1) the number of women in Parliament/in the Cabinet is decreasing rather than increasing
Agreed, not good or fair. I'd replace the House Of Lords with the most representative reflection of all sexes and classes, but what do I know? In the meantime, I don't mind all women shortlists but really I'd rather stick with 'best person for the job' and hope that women keep proving its them - and women vote for them too. If they are, which is hard to tell as they are all mostly a shower of shit.
2) abortion rights are constantly under threat
Don't agree.
3) women continue to be objectified in the media
Personally, I don't agree with this objectification idea. Women are pretty things, both men and women like looking at them. I think the wider non-feminist society has heard this 'objectification' argument, thought about it, and rejected it. The same for porn, sorry porn-haters, more people either like it, don't care, or think it falls under freedom of choice.
And as for media images, never before in my life have women been portrayed as so perfect and men as such silly little boys or potential paedos/rapists etc. *
4) 2 women a week are killed by their partners in the UK. This hardly registers on the news - imagine if it was the other way round.
I think domestic violence against women gets a lot of attention, it's a soap favourite, it's in The Guardian every other day... consequently every one agrees it is a terrible thing - and the other way around gets very very little attention, until very very recently. It's one man killed by a female partner every two weeks apparently. Ever hear that stat before? Oh, and even then, it was his fault he got killed because he was probably an abuser and it's being a 'DV apologist' to suggest that people use the door rather than a kitchen knife to solve their problems.
5) Only 3% of the CEOs of the top 500 companies are women - and that number has not increased for 3 years.
How many are from poor bgs? Or black? As I have said before, the world is run by the super-rich - and the super-rich men do the one main job. Combo of best person for the job and yes there is institutionalised sexism there - but then again, how many women, like how many men, are ever going to be in that position either? And if they are, are they going to help other women? I doubt it. Don't care about helping super-rich anyone, they'll be fine.
6) women outnumber men at University and as graduates - and have done for more than 10 years.
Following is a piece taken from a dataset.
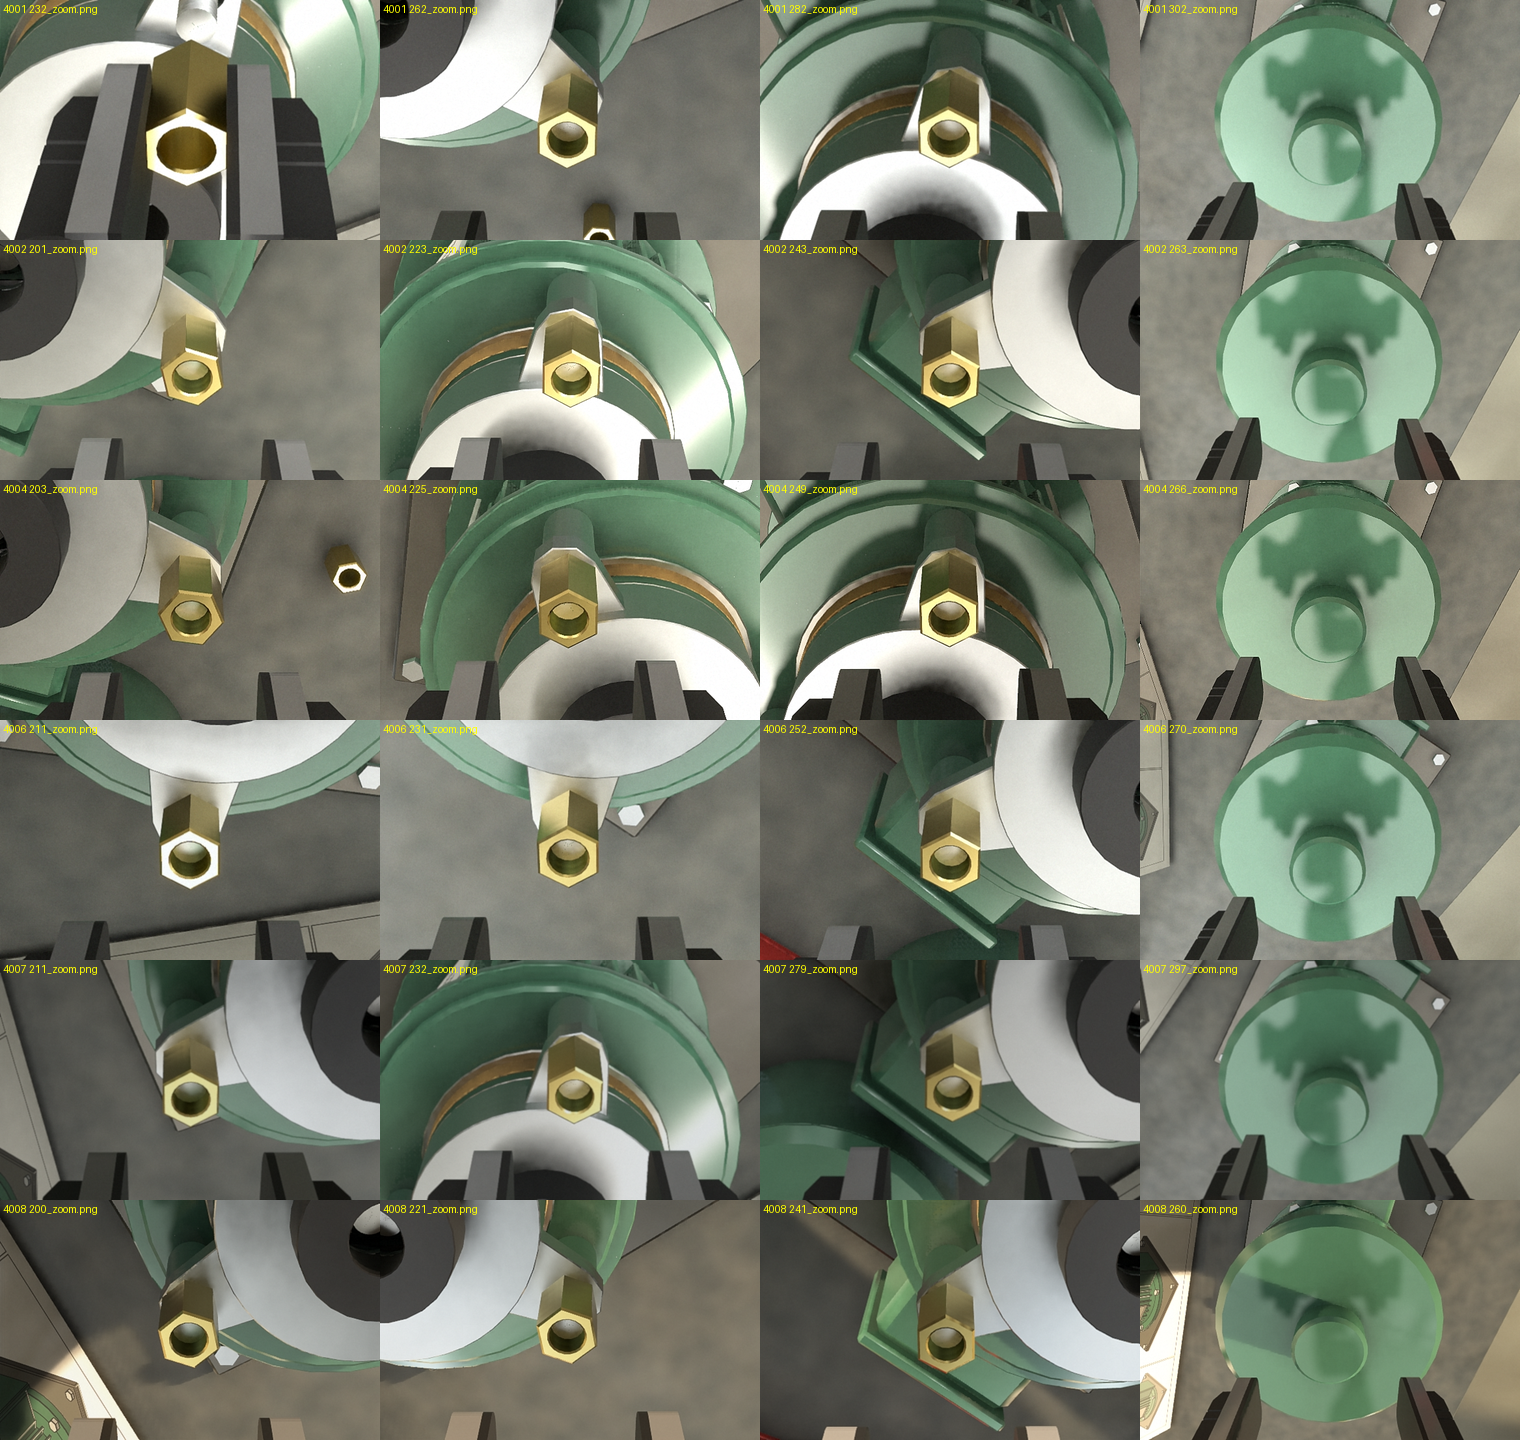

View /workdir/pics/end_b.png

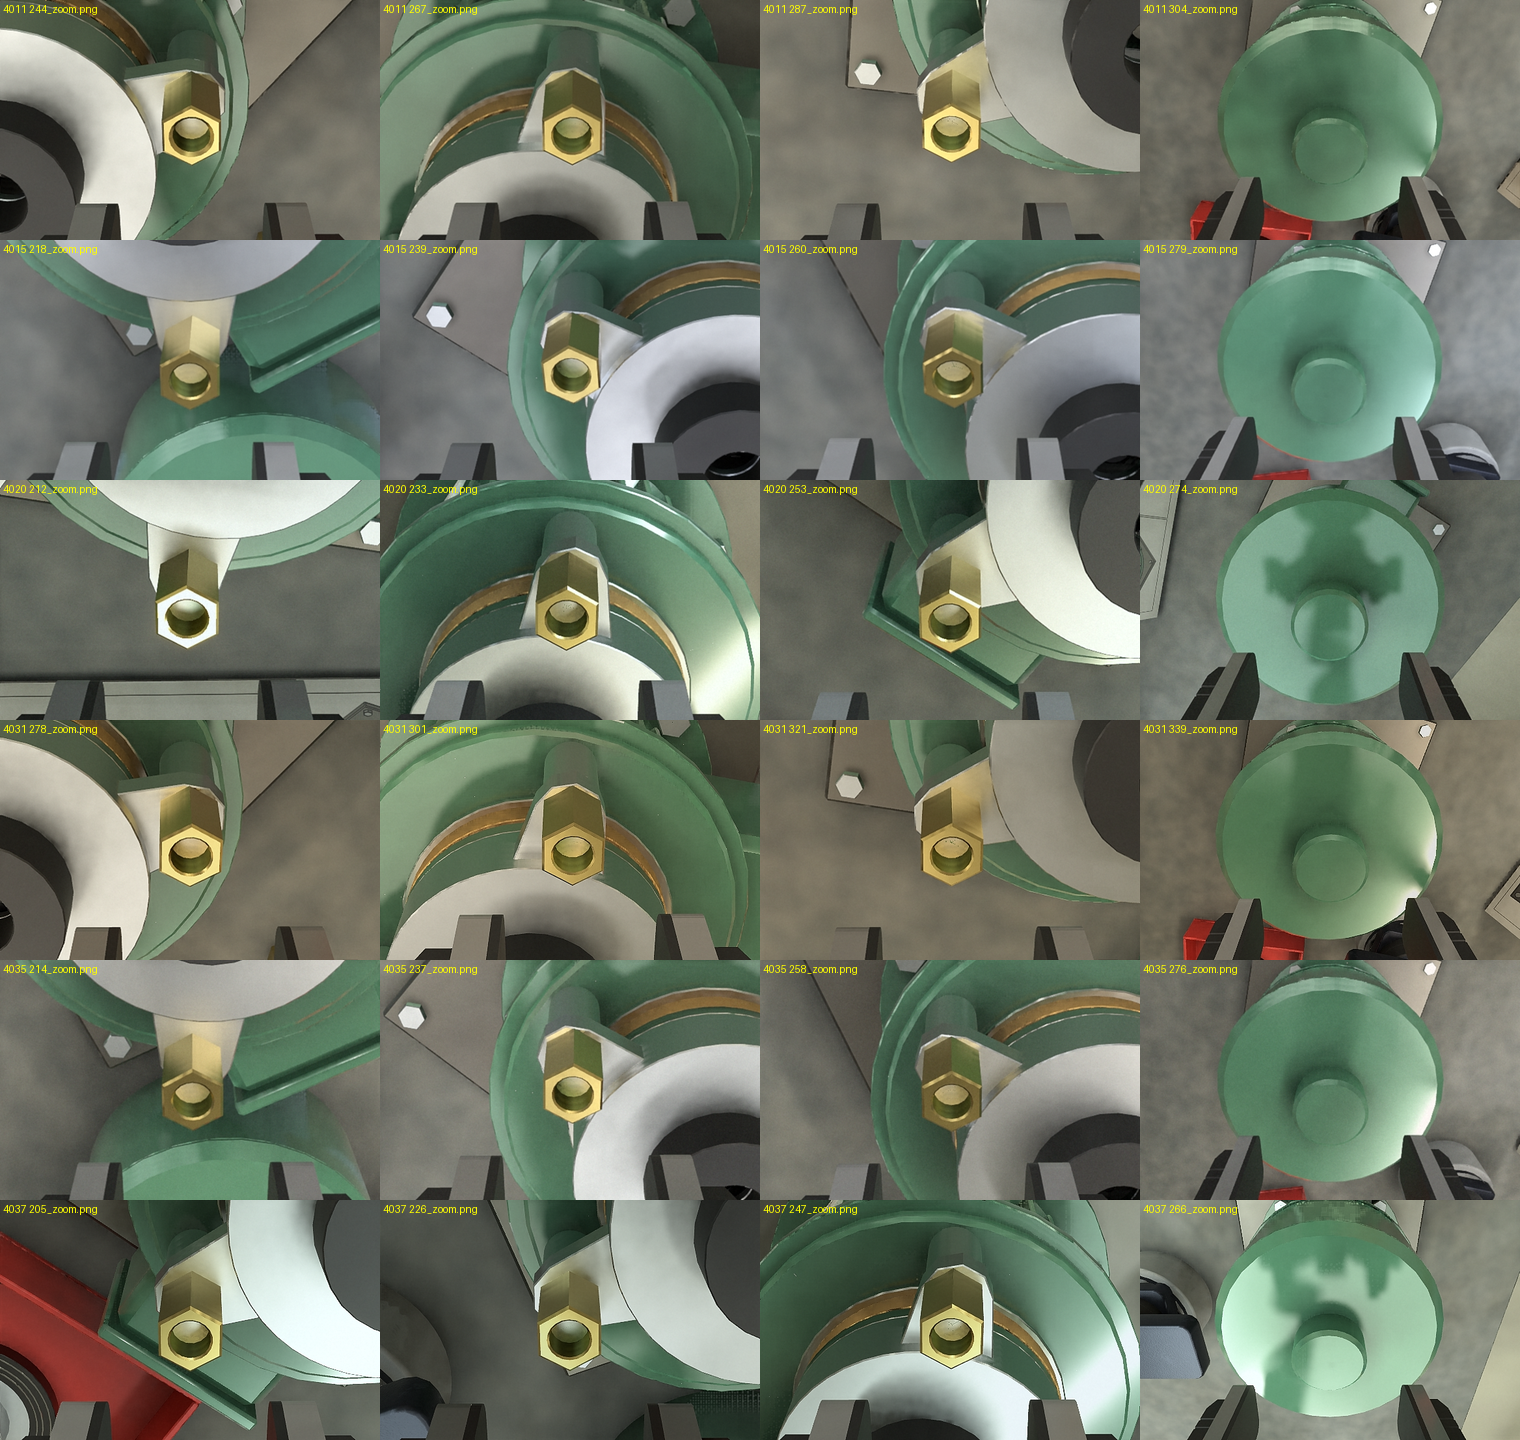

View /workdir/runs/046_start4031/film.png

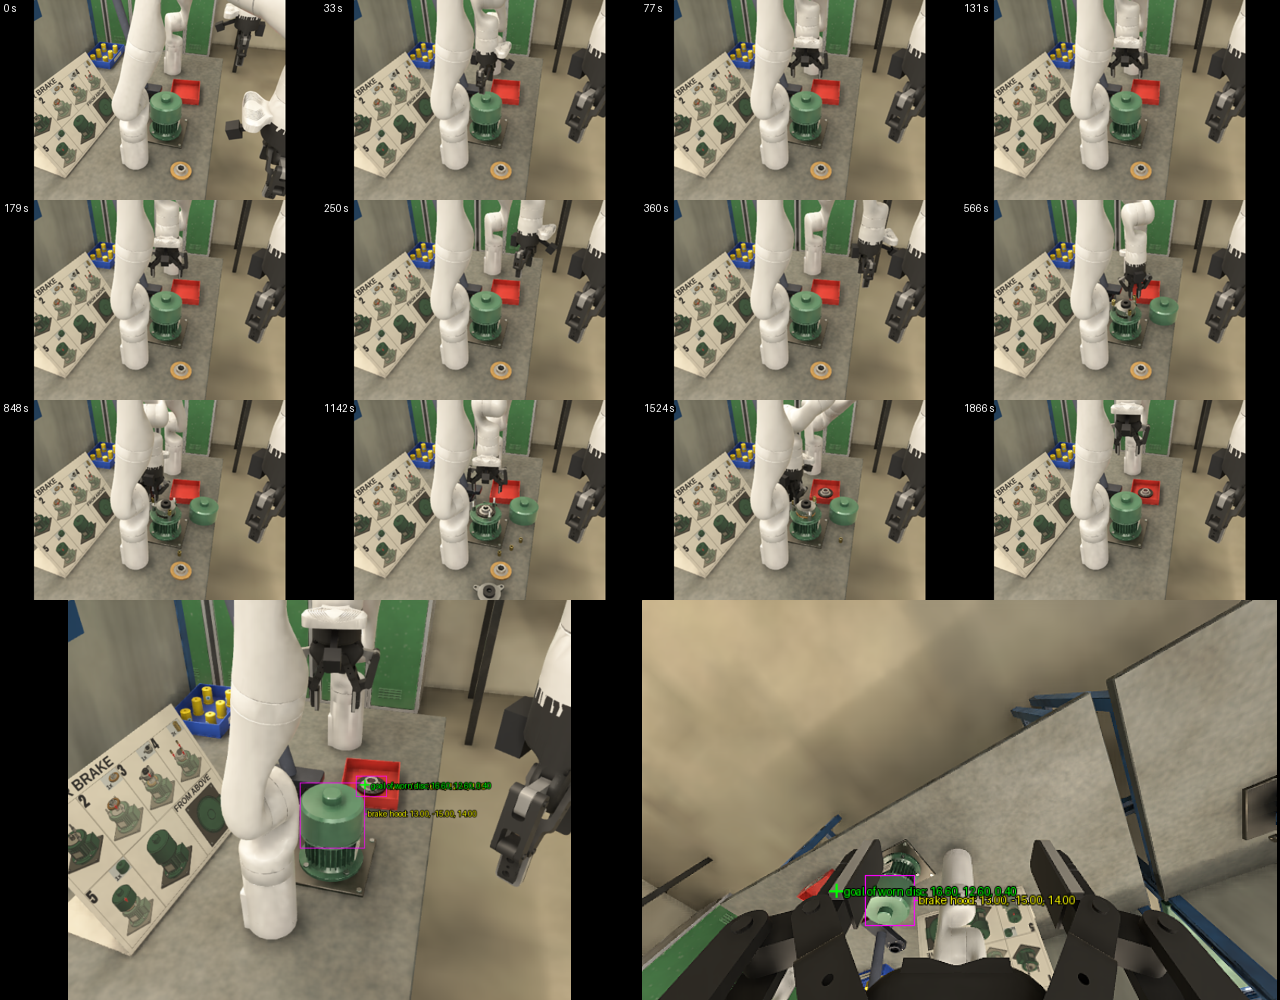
But men still occupy the vast majority of higher echelon jobs.
The first bit is a success, yes? Maybe we need all-men short-lists or affirmative action to help those boys? Again, higher echelon jobs, bit of dying Patriarchy/jobs for the connected boys, mostly don't care about anyone earning over 50 grand.
7) Women working full time earn on average 16% less than men.
I've looked into this argument, and despite not being an economist, I am convinced by the argument that the 'wage gap' is explained by the different jobs and hours men and women choose to do. Where it isn't, er, more laws that say it's illegal to discriminate... or what are the other solutions on the table?